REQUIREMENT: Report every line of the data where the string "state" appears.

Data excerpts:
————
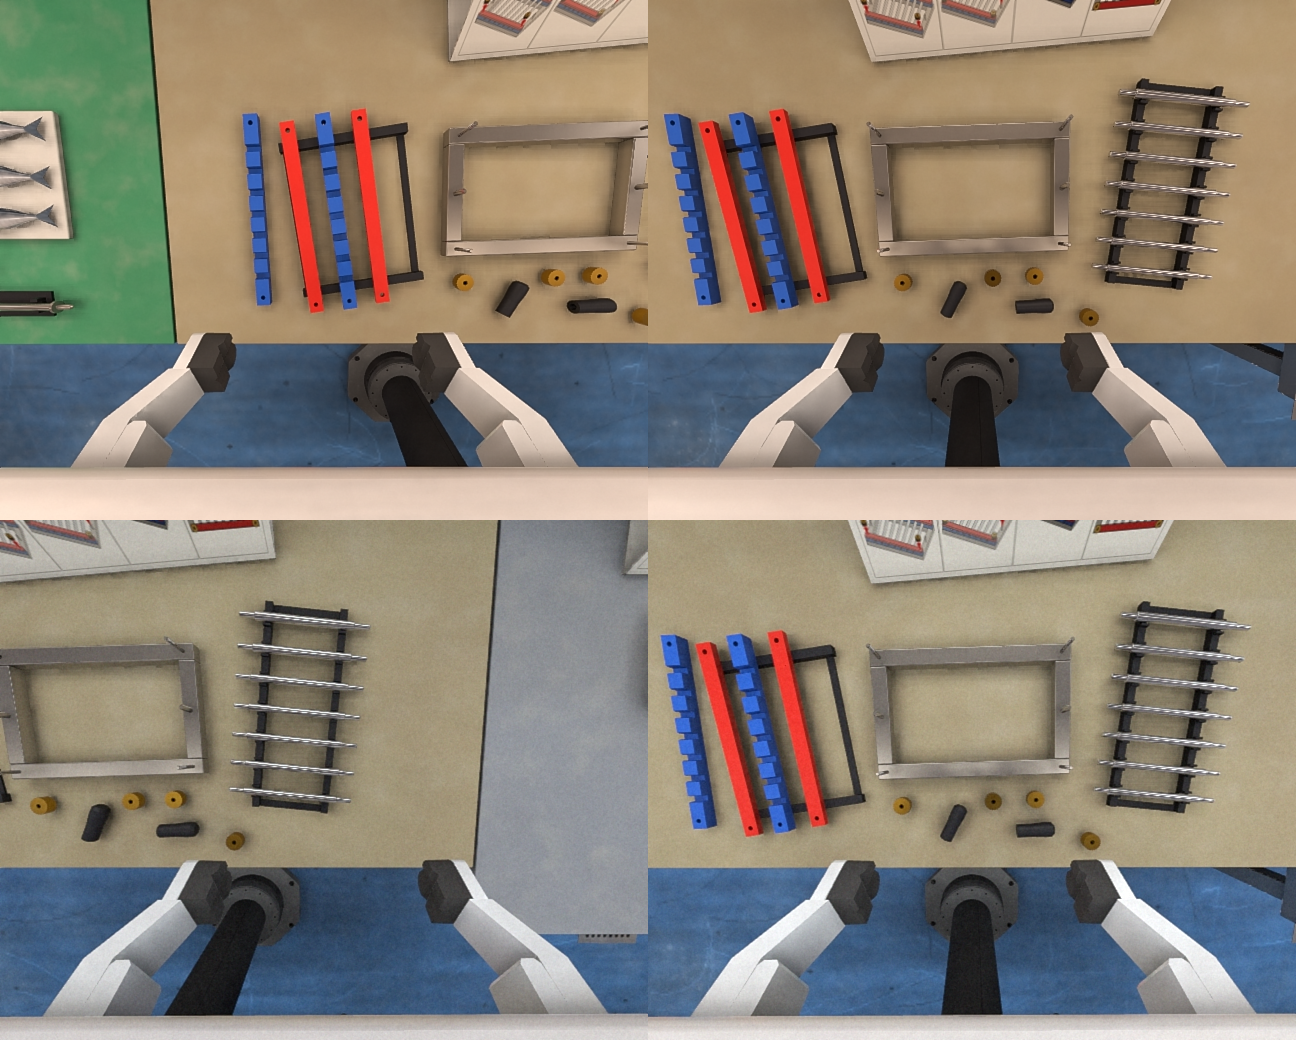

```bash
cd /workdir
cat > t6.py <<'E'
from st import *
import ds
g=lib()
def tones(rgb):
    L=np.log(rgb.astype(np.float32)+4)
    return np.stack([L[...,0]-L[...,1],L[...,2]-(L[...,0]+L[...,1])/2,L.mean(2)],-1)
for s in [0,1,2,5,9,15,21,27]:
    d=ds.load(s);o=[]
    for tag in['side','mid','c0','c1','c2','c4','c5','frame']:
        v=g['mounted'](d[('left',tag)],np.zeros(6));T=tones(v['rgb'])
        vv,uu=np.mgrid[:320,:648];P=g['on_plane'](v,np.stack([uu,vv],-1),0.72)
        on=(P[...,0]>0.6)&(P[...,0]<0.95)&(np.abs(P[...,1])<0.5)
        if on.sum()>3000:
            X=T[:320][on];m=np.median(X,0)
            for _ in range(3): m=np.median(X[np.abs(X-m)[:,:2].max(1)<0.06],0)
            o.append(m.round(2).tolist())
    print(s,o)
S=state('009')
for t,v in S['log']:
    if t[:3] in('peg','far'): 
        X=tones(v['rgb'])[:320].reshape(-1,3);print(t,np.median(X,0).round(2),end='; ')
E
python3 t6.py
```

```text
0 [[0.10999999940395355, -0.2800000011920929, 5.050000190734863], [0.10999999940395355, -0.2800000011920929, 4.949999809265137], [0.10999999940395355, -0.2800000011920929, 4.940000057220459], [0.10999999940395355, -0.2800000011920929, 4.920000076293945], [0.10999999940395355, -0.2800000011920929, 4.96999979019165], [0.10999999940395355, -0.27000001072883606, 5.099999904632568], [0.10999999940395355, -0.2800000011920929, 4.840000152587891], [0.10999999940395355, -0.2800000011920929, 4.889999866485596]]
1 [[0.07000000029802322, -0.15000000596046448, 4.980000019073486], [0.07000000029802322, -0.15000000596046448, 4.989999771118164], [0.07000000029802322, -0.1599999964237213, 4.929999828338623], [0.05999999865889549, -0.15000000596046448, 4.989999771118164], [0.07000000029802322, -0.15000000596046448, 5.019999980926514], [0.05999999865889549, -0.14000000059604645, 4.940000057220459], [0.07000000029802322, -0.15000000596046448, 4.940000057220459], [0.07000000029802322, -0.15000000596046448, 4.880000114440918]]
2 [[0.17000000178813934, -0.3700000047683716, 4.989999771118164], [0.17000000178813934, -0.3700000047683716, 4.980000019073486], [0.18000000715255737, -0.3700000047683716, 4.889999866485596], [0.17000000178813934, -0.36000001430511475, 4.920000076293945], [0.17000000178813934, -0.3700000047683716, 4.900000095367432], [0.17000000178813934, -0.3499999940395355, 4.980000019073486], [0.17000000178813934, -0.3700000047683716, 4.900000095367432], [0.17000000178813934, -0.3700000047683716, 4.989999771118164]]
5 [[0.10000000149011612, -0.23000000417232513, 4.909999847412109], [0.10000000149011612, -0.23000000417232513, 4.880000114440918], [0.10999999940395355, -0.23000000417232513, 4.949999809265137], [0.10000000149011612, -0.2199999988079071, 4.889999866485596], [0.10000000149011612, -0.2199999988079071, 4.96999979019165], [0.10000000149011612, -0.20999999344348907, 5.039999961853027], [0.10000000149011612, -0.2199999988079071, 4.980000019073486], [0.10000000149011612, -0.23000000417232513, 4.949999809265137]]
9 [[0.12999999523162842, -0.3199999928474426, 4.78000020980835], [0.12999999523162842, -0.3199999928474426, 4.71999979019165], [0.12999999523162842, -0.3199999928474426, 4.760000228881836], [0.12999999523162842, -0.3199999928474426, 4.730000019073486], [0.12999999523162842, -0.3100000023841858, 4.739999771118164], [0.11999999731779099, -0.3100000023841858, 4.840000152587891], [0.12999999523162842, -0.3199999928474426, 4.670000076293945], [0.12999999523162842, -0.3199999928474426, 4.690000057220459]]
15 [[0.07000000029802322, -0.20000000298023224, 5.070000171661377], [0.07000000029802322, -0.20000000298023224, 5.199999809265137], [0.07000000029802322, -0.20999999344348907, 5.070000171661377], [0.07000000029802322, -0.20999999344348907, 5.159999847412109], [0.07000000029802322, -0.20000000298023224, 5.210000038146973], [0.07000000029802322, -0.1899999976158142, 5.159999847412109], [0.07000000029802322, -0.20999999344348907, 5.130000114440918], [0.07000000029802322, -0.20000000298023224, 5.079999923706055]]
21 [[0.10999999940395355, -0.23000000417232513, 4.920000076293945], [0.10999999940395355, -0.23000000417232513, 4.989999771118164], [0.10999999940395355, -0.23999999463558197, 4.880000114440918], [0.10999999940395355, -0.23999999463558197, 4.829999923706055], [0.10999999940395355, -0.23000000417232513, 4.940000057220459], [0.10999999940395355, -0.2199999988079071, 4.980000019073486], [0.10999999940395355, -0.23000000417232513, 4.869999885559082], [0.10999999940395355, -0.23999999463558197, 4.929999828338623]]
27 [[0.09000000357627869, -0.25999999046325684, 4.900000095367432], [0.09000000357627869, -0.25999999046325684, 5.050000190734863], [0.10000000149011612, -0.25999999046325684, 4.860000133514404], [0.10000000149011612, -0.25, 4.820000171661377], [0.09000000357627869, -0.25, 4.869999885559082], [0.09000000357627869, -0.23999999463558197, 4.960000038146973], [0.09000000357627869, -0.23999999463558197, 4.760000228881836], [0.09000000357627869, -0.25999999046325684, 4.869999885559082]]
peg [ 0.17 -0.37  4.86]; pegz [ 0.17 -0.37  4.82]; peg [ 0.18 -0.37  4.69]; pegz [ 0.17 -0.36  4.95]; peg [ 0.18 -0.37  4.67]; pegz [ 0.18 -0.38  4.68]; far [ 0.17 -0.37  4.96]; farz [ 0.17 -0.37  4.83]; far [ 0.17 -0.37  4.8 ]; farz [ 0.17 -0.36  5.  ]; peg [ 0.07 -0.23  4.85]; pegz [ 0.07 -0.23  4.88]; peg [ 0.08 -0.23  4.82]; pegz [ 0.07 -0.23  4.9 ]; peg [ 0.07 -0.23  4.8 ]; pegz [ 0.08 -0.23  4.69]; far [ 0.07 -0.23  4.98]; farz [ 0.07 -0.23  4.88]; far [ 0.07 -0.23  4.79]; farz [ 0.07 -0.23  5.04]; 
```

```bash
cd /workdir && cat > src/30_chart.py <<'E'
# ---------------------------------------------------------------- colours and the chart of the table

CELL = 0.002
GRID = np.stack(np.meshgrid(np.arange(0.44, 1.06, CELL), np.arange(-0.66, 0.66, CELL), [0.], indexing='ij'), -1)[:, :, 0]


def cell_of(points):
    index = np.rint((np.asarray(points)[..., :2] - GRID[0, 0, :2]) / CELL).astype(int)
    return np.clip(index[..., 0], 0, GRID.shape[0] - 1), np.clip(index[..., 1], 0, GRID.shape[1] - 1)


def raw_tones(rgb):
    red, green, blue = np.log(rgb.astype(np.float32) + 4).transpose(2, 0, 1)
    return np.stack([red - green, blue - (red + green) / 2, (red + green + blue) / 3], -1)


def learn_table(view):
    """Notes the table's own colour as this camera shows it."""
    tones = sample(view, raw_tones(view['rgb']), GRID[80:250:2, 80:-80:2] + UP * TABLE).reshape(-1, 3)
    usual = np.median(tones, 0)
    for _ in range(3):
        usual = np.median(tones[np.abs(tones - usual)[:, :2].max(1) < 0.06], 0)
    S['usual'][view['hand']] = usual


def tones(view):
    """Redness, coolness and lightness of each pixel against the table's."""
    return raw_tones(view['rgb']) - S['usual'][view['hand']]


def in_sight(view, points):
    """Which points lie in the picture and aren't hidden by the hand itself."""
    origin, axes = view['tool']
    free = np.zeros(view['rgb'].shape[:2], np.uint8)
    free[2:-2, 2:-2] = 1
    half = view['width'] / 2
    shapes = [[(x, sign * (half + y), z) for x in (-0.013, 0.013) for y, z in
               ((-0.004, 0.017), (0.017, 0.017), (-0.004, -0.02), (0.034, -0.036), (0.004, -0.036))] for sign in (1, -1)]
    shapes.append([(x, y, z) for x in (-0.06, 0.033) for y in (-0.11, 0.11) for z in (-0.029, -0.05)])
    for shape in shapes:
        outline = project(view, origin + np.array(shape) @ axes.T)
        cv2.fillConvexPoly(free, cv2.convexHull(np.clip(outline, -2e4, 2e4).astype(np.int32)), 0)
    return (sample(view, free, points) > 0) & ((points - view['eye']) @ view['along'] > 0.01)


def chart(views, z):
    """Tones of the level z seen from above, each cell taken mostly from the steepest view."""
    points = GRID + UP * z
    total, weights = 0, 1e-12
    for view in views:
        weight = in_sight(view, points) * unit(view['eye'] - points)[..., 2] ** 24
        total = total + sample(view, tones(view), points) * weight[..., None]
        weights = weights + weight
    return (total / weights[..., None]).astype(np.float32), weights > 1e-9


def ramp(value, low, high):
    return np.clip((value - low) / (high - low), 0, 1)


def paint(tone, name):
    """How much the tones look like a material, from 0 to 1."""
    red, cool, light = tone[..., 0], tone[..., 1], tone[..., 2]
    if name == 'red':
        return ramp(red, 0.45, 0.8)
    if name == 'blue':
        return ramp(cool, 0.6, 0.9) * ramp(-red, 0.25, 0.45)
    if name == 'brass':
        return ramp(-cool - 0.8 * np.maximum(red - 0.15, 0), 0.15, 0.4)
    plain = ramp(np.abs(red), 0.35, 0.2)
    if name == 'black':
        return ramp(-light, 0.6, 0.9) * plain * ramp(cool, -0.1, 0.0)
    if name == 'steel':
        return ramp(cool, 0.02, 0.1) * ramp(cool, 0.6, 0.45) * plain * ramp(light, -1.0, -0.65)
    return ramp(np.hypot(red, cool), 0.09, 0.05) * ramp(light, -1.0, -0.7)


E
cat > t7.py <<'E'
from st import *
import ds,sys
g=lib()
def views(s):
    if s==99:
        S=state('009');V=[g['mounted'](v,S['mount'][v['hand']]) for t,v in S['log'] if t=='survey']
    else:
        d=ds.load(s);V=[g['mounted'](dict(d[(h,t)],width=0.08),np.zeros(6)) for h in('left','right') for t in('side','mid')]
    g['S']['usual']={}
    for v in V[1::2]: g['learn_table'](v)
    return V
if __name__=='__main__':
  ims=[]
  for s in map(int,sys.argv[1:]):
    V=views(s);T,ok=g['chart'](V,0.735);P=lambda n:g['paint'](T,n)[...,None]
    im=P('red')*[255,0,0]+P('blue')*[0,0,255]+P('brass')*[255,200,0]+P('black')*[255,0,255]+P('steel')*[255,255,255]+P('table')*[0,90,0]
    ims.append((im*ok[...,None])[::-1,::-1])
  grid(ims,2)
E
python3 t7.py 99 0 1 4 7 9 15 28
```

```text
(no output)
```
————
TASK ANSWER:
S=state('009')
        S=state('009');V=[g['mounted'](v,S['mount'][v['hand']]) for t,v in S['log'] if t=='survey']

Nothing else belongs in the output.